Variance prior forms for high-dimensional Bayesian variable selection

TL;DR

This paper investigates the impact of conjugate priors on Bayesian high-dimensional variable selection and proposes an independent prior approach for better variance estimation, improving predictive accuracy.

Contribution

It highlights the drawbacks of conjugate priors for variance estimation and extends the Spike-and-Slab Lasso to incorporate unknown variance with improved performance.

Findings

Conjugate priors can underestimate variance in high-dimensional models.

Independent priors for coefficients and variance improve estimation accuracy.

Extended Spike-and-Slab Lasso outperforms fixed variance and other methods on real data.

Abstract

Consider the problem of high dimensional variable selection for the Gaussian linear model when the unknown error variance is also of interest.

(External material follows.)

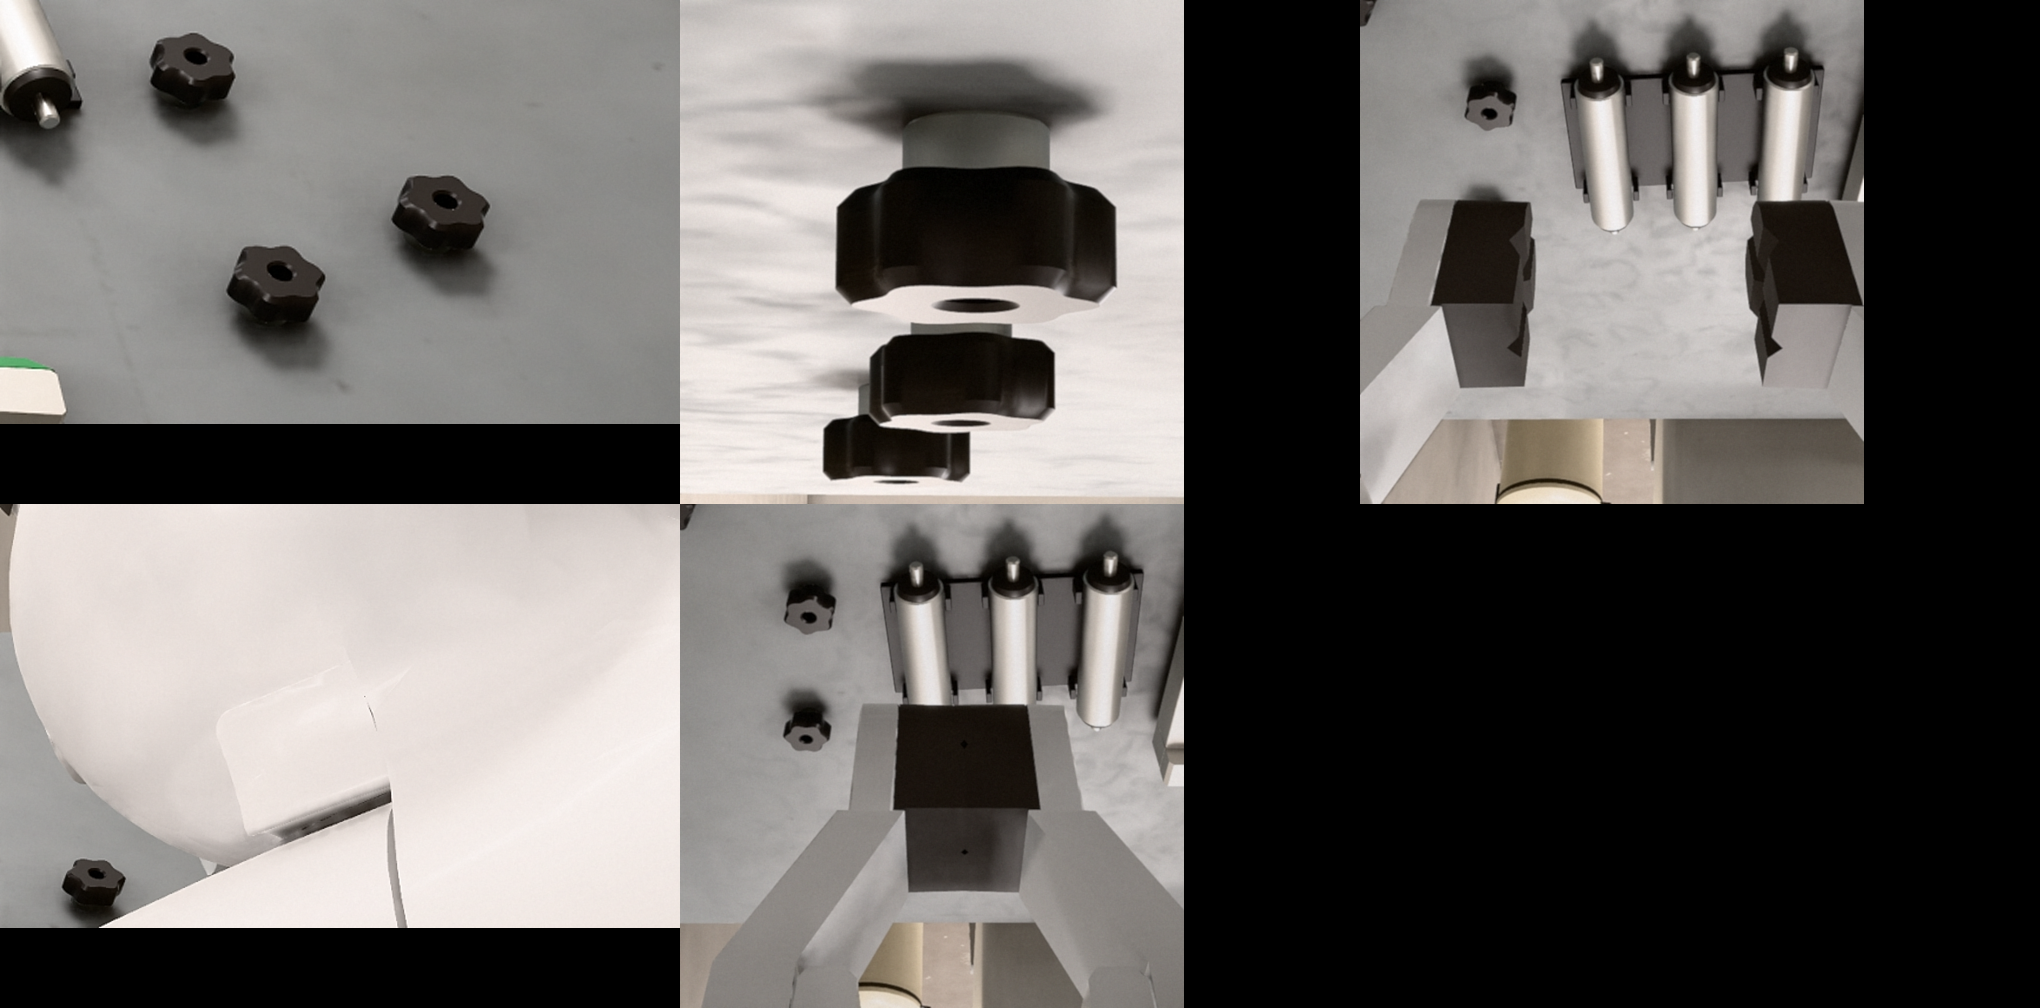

In this paper, we show that the use of conjugate shrinkage priors for Bayesian variable selection can have detrimental consequences for such variance estimation. Such priors are often motivated by the invariance argument of Jeffreys (1961). Revisiting this work, however, we highlight a caveat that Jeffreys himself noticed; namely that biased estimators can result from inducing dependence between parameters a priori. In a similar way, we show that conjugate priors for linear regression, which induce prior dependence, can lead to such underestimation in the Bayesian high-dimensional regression setting. Following Jeffreys, we recommend as a remedy to treat regression coefficients and the error variance as independent a priori. Using such an independence prior framework, we extend the Spike-and-Slab Lasso of Rockova and George (2018) to the unknown variance case. This extended procedure outperforms both the fixed variance approach and alternative penalized likelihood methods on simulated data. On the protein activity dataset of Clyde and Parmigiani (1998), the Spike-and-Slab Lasso with unknown variance achieves lower cross-validation error than alternative penalized likelihood methods, demonstrating the gains in predictive accuracy afforded by simultaneous error variance estimation.